The five gang members see the governor insulting them on TV, so they decide to prove her wrong. Wolf is aware that the downfall of many gangs is when they make their crimes too personal, but he can’t resist the idea of making the governor regret calling the gang a bunch of laughable hacks. The gang members also take delight in embarrassing Police Chief Luggins and her police department.

It just so happens that an upcoming gala presents the ideal opportunity for the gang to do a very high-profile heist. A famous, publicity-seeking philanthropist guinea pig named Professor Robert Marmalade IV (voiced Richard Ayoade) is being honored for his charitable work with the Good Samaritan Award. At this event, this valuable prize will be given in the form of a large trophy called the Golden Dolphin, which is a portable dolphin statue made out of gold.

Access to the Golden Dolphin is highly restricted. Governor Foxington, who will present the award to Professor Marmalade, is the only one who has clearance to a room where the Golden Dolphin is being kept before the ceremony. The room can only be opened through an eye detection sensor on the door, with the sensor programmed to open when it sees an eye of Governor Foxington.

The gang concocts an elaborate plan to crash the gala and steal the Golden Dolphin. And, of course, not everything goes according to the plan. Not surprisingly, Wolf plays the role of a charming gala guest to distract Governor Foxington. Because they are both canines, it’s repeated in the movie that wolves and foxes aren’t very different from each other. And you know what that means, especially when Wolf and Governor Foxington exchange the type of romantic comedy banter of a would-be couple trying to pretend they’re not attracted to each other.

“The Bad Guys” has some plot twists that are somewhat unexpected, while other plot twists are very easy to predict. Marmalade is a do-gooder who believes that criminals can be redeemed, so he very publicly declares that this gang of five should be given a path to redemption. Most of the movie’s plot is how the gang takes this redemption offer but secretly plans to steal the Golden Dolphin anyway.

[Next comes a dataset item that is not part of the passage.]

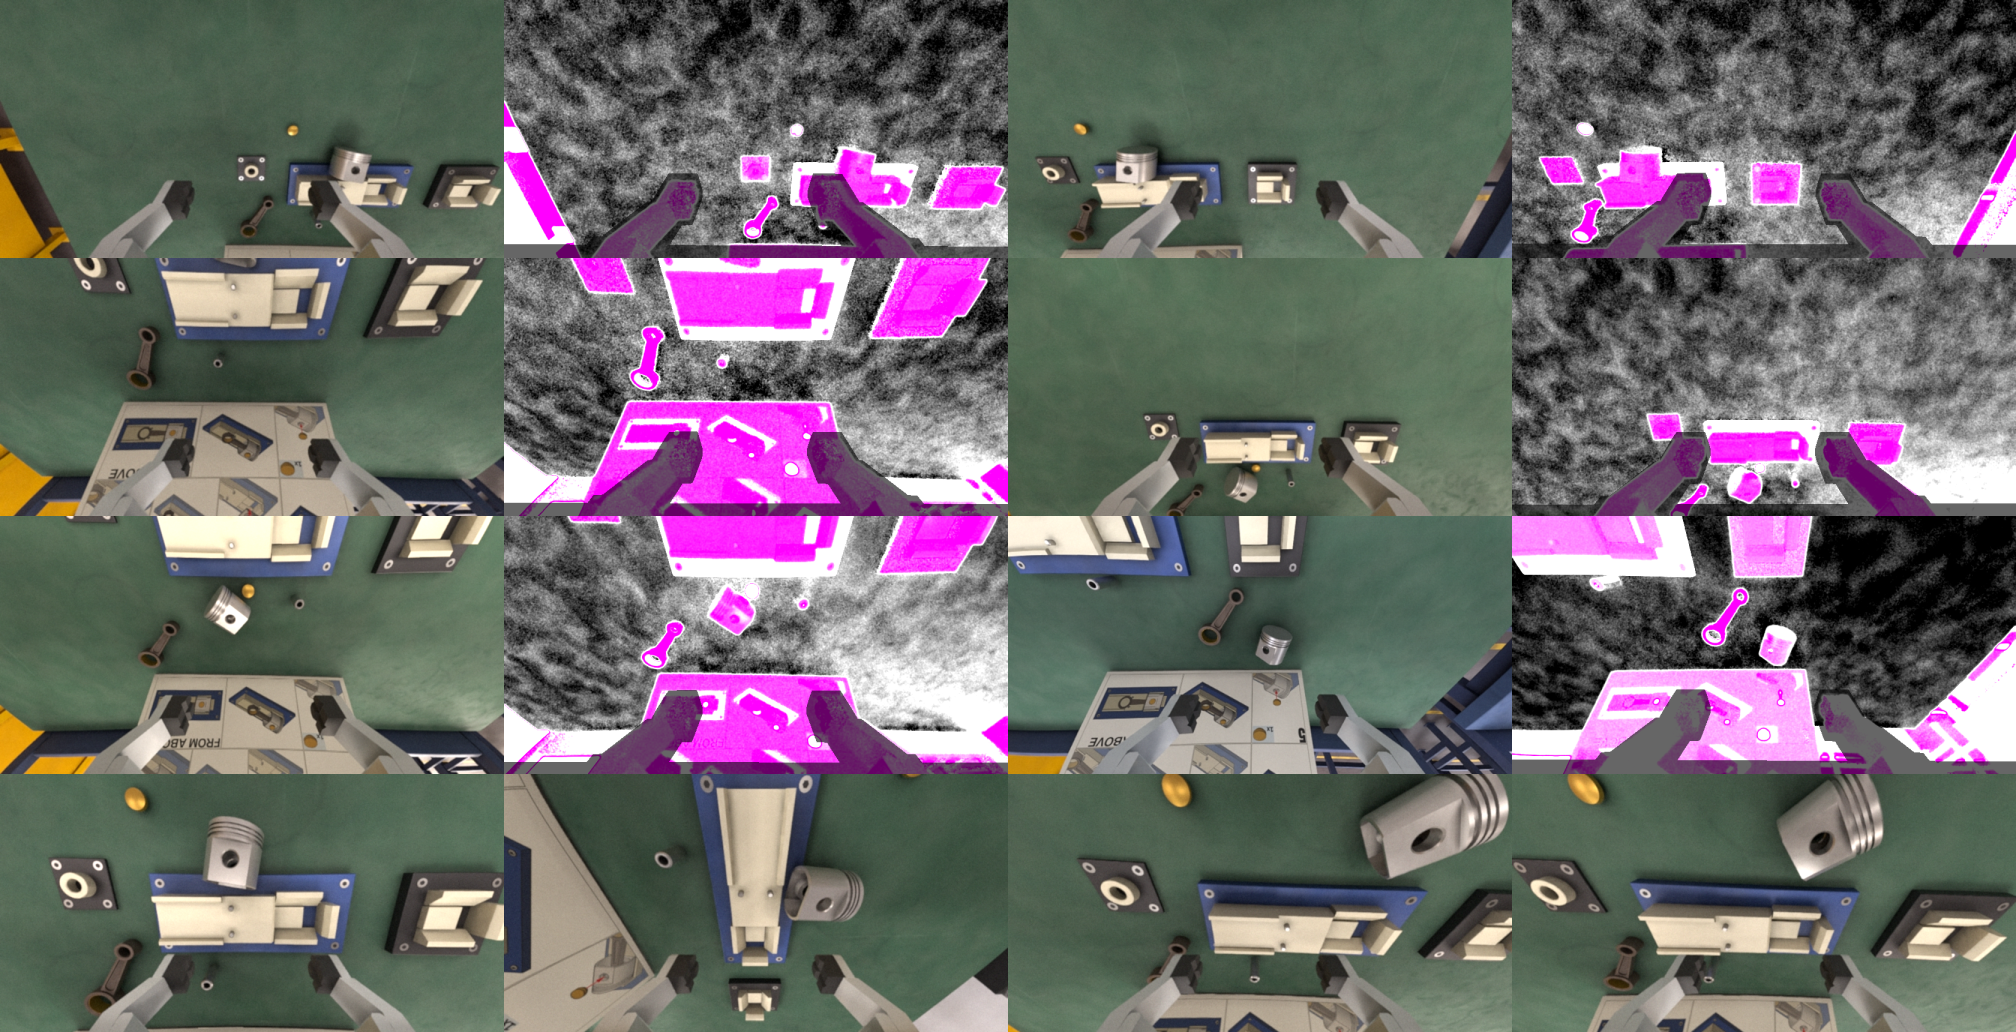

The movie also has a subplot about guinea pigs being held captive for scientific experiments at a place called Sunnyside Laboratories. A human TV reporter named Tiffany Fluffit (voiced by Lilly Singh) provides some mild comic relief as a character written as a parody of TV reporters who care more about their egos, fame and tabloid stories than in being good journalists. And there’s a cute, unnamed cat (that doesn’t talk like a human), which ends up teaching Wolf and his gang some lessons in compassion.

“The Good Guys” is a well-cast movie, since all of the voice cast members for the main characters bring a distinctive edge to each of their respective characters’ unique personalities. “The Bad Guys” is not a movie where the characters are easily confused with each other, because each has something memorable that sets that character apart from everyone else. In an animated movie business that’s over saturated with stories about talking animals, “The Bad Guys” is an above-average winner that is sure to inspire sequels.

DreamWorks Animation will release “The Bad Guys” in U.S. cinemas on April 22, 2022. The movie was released in other parts of the world, beginning on March 17, 2022.